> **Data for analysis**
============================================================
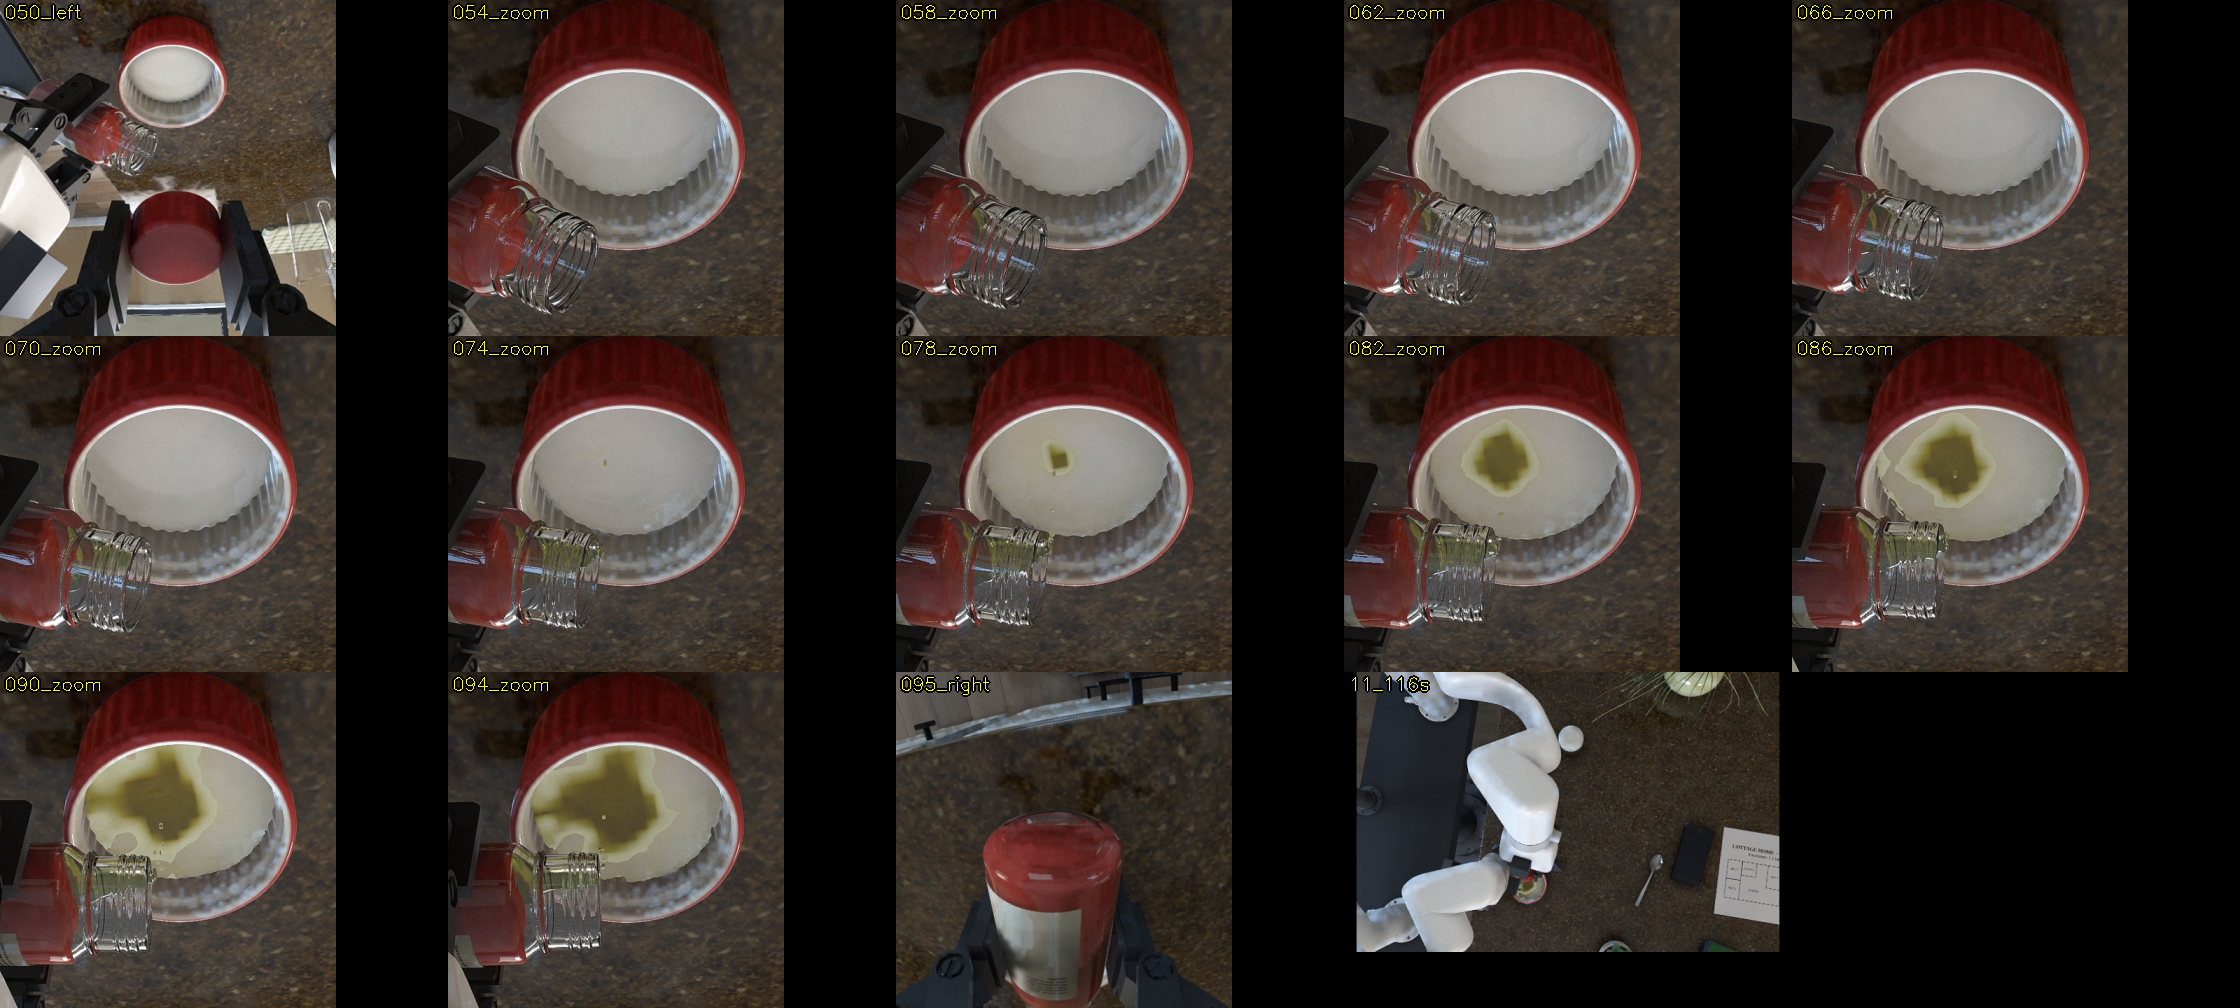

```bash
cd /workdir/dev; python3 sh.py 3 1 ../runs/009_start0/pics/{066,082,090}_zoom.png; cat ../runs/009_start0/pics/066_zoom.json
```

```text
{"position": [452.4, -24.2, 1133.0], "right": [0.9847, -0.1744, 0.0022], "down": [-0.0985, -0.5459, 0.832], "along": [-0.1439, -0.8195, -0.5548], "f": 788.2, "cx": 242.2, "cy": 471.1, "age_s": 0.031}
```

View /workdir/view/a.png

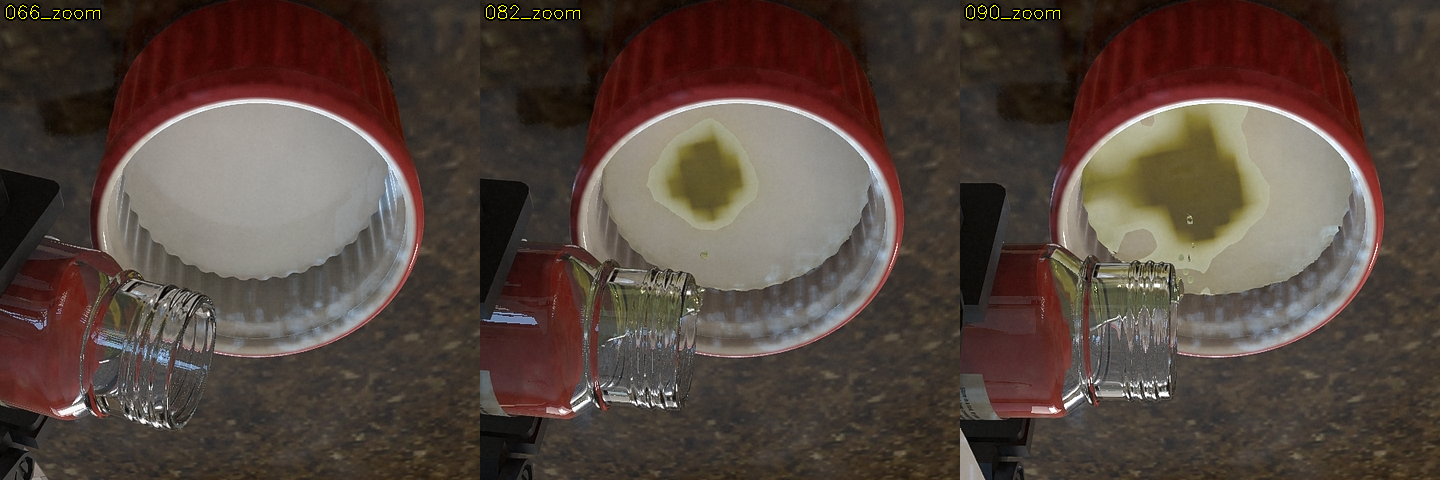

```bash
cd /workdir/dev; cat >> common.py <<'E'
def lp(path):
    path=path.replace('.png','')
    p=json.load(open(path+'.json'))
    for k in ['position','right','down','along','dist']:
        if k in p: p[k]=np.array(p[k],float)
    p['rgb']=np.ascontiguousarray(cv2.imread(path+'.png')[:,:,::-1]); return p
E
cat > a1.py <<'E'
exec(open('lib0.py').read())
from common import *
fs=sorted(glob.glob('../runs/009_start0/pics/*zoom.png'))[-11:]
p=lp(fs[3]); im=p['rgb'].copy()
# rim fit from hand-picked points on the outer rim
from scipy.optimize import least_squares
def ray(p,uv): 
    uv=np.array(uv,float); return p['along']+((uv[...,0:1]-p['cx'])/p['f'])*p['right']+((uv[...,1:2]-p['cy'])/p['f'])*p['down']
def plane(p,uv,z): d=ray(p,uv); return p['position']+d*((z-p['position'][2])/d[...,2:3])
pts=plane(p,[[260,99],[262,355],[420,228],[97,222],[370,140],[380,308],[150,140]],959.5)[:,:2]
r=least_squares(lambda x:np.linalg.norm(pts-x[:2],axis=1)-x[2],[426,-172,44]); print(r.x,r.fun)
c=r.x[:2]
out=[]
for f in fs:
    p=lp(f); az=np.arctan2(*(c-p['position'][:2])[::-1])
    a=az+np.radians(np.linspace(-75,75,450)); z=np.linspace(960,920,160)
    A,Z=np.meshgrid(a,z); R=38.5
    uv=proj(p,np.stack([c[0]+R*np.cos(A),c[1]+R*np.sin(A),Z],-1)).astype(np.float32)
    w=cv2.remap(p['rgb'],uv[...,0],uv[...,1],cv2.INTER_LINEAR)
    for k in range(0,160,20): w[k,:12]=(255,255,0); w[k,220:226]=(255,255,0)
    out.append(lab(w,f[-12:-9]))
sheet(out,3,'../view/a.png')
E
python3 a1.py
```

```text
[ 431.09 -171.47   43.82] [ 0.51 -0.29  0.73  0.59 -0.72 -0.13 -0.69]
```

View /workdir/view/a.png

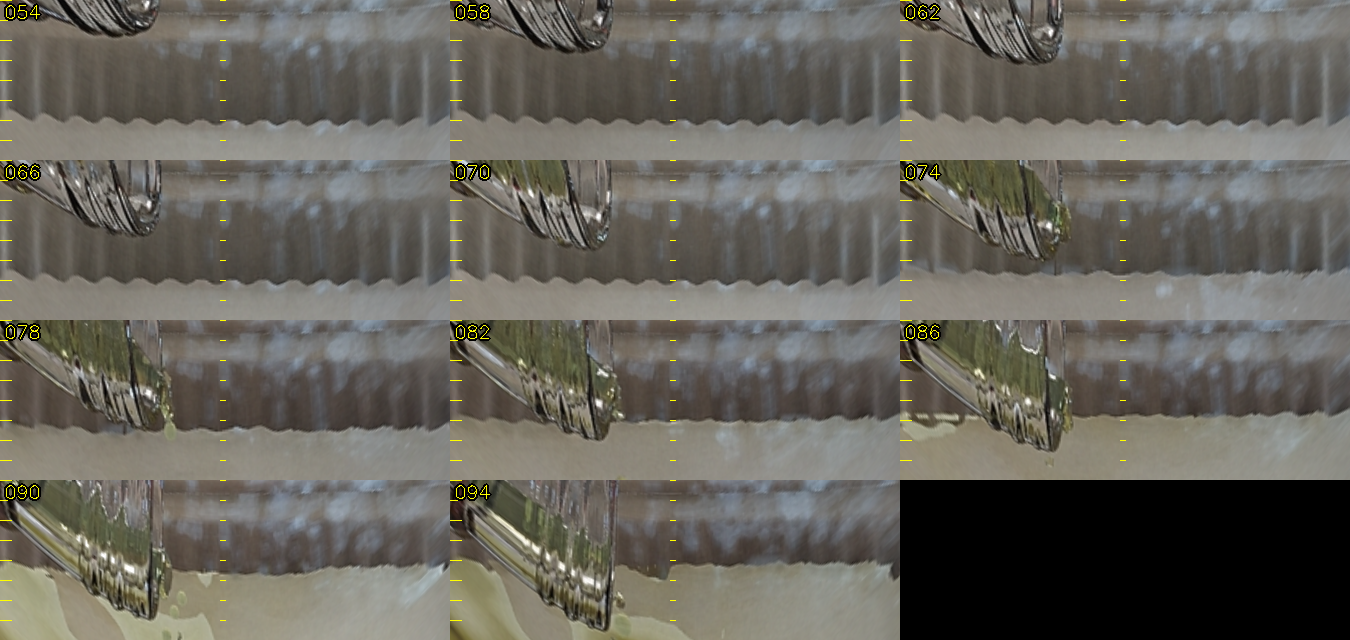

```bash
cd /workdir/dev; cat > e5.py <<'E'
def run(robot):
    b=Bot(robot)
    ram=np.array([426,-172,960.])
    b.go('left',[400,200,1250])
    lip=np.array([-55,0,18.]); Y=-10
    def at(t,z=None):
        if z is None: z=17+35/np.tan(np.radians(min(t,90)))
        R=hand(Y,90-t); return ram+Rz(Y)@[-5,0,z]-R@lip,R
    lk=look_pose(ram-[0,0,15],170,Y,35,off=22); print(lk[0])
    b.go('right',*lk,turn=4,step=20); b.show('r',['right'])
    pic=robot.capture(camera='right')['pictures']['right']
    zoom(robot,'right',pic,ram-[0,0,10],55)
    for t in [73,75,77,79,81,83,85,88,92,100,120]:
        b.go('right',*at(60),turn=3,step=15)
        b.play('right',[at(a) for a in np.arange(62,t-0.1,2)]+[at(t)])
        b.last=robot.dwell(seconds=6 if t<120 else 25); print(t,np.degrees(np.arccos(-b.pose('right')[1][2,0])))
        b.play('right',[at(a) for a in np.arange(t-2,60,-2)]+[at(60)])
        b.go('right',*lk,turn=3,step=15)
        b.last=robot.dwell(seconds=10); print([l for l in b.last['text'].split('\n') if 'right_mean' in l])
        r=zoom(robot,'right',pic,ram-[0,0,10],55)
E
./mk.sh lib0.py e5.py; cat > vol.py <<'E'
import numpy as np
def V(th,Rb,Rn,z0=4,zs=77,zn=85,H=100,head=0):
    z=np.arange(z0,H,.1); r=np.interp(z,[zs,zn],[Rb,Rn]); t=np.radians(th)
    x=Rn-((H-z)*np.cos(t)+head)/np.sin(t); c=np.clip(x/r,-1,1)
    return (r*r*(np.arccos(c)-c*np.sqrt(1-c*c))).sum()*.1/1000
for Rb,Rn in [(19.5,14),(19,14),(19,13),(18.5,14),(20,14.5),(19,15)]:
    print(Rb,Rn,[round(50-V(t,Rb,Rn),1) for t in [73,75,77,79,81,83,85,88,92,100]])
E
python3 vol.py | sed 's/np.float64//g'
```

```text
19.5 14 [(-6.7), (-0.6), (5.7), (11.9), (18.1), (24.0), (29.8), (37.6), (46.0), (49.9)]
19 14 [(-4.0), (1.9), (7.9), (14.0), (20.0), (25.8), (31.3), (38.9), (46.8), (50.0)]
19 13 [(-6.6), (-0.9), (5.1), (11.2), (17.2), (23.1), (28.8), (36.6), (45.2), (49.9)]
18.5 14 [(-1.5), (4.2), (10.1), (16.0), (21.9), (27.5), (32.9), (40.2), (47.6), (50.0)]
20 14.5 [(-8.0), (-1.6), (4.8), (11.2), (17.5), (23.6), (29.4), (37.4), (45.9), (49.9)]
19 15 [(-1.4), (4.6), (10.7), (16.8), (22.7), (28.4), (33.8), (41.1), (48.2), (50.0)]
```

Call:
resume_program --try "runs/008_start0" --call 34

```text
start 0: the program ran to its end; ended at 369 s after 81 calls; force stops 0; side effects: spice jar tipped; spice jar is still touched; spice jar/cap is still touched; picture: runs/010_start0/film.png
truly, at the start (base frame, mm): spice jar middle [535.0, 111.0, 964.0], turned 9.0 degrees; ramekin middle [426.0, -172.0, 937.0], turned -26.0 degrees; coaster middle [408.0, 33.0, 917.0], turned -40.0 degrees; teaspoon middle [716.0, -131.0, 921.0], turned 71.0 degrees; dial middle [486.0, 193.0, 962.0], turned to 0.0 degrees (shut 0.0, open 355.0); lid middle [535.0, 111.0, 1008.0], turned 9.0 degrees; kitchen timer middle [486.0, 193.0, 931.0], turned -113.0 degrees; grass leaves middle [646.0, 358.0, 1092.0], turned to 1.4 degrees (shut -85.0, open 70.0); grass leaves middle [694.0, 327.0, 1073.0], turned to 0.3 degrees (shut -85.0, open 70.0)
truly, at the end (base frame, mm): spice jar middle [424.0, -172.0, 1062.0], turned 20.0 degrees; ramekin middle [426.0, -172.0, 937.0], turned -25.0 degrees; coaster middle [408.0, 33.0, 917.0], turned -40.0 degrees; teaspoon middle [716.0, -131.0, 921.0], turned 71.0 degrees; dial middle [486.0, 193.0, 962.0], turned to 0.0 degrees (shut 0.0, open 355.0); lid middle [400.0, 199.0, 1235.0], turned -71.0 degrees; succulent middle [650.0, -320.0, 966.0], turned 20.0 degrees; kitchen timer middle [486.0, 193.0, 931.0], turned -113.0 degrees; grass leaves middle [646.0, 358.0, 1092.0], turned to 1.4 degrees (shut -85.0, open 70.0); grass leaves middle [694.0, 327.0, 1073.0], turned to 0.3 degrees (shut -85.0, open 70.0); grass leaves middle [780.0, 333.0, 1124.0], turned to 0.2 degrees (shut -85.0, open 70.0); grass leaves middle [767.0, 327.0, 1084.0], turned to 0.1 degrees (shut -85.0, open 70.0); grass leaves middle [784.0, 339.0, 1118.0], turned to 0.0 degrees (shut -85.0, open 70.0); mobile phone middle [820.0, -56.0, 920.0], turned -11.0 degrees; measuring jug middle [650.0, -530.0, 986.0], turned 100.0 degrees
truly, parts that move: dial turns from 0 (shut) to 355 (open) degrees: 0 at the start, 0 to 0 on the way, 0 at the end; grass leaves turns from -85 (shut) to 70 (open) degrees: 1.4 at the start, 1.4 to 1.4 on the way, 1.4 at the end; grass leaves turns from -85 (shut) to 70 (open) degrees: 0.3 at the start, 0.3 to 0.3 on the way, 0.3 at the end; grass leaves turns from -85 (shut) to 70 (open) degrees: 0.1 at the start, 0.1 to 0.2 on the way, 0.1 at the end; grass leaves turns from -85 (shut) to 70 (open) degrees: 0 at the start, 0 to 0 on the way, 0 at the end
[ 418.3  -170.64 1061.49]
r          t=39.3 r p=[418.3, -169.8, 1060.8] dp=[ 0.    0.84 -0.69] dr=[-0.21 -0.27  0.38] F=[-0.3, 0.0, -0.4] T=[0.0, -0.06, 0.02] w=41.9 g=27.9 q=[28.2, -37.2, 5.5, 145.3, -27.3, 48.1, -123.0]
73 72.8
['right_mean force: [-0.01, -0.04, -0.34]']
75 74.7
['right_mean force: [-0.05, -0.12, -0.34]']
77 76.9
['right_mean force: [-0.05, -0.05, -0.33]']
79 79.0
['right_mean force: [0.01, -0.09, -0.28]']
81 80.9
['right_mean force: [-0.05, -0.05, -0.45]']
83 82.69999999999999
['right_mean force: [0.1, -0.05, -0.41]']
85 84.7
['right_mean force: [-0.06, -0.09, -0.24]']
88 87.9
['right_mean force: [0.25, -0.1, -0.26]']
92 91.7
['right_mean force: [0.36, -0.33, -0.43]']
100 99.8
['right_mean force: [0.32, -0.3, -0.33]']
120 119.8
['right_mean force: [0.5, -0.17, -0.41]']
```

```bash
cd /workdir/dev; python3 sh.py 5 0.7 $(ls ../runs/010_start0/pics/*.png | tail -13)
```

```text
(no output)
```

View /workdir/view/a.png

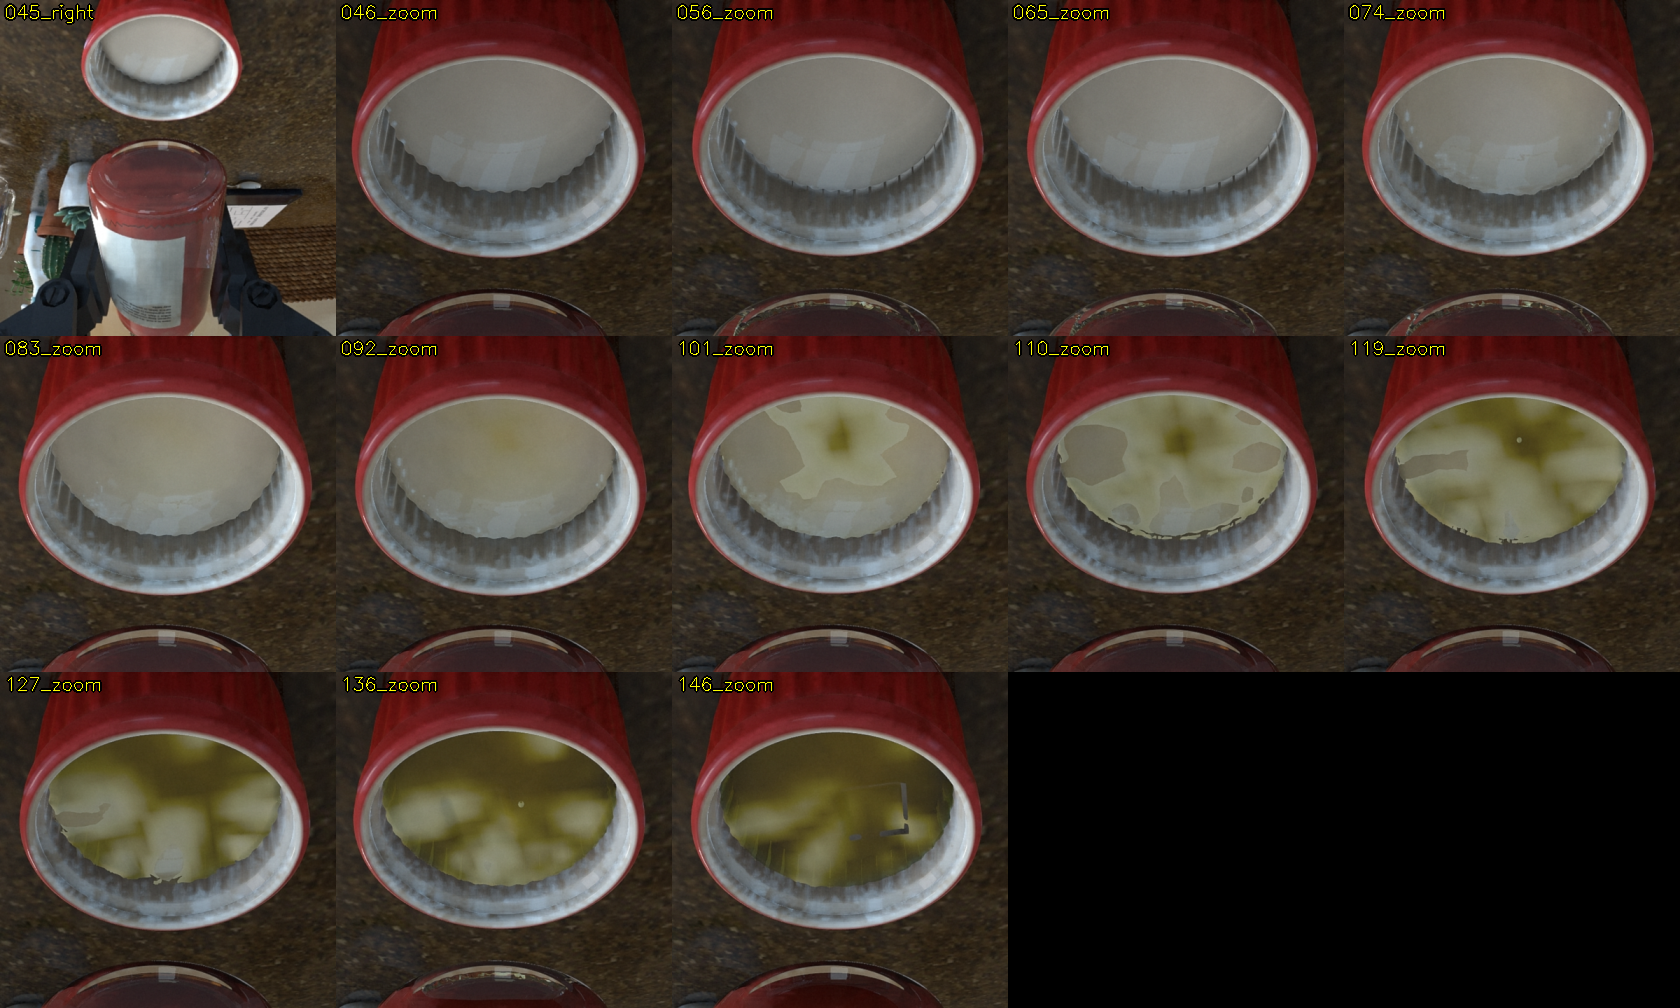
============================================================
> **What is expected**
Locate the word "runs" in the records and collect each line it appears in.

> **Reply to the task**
cd /workdir/dev; python3 sh.py 3 1 ../runs/009_start0/pics/{066,082,090}_zoom.png; cat ../runs/009_start0/pics/066_zoom.json
fs=sorted(glob.glob('../runs/009_start0/pics/*zoom.png'))[-11:]
resume_program --try "runs/008_start0" --call 34
start 0: the program ran to its end; ended at 369 s after 81 calls; force stops 0; side effects: spice jar tipped; spice jar is still touched; spice jar/cap is still touched; picture: runs/010_start0/film.png
cd /workdir/dev; python3 sh.py 5 0.7 $(ls ../runs/010_start0/pics/*.png | tail -13)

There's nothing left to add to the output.